Так, еще несколько слов о транспорте. Оставался поезд. Оставались скачущие вдогонку, но всегда отстающие деревья за окнами, оставалась рябь на поверхности кофе и чашка, подносимая ко рту с боязнью – вдруг поезд примется резко тормозить, и тогда все – пятно на белой рубашке, злорадные усмешки более удачливых соседей по ресторану.

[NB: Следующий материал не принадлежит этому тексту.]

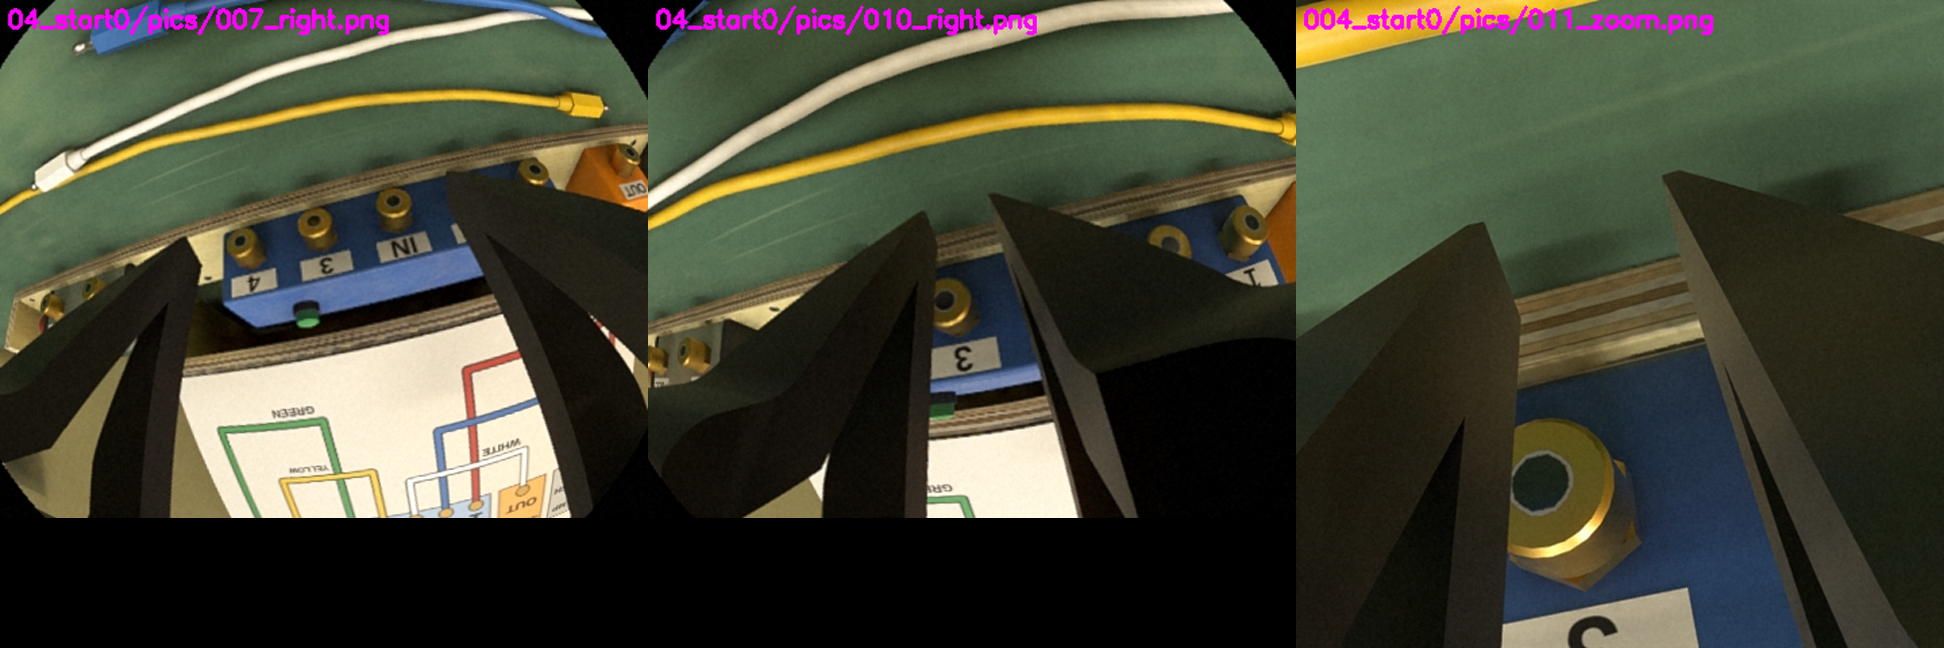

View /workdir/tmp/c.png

Ах, зачем же так долго об этом! Если бы девочки сказали ему, что хотят отправиться в Миннесоту пешком, то он немедленно бы согласился в ответ. Как вам угодно, милые мои, только не расставаться, не выпускать вас из рук, не лишаться ваших волшебных запахов, не рассыпать нот ваших волшебных голосов, нет, голосков, голосочков, голосочечков… Нет более уменьшительных суффиксов, нет и не было другой такой нежности, кроме той, что есть сейчас у меня, – мягкой, обволакивающей и бесконечной. Только не раскисать, не позволять глазам увлажняться надолго, не давать пальцам так красноречиво дрожать.
– Значит, так, решено, – крикнул Пикус бодро, – мы едем в Дулут на машине, мы будем слушать музыку, поблескивать табачными огоньками и знать, что именно так и выглядит настоящее счастье, хотя тьфу-тьфу-тьфу, как бы не сглазить.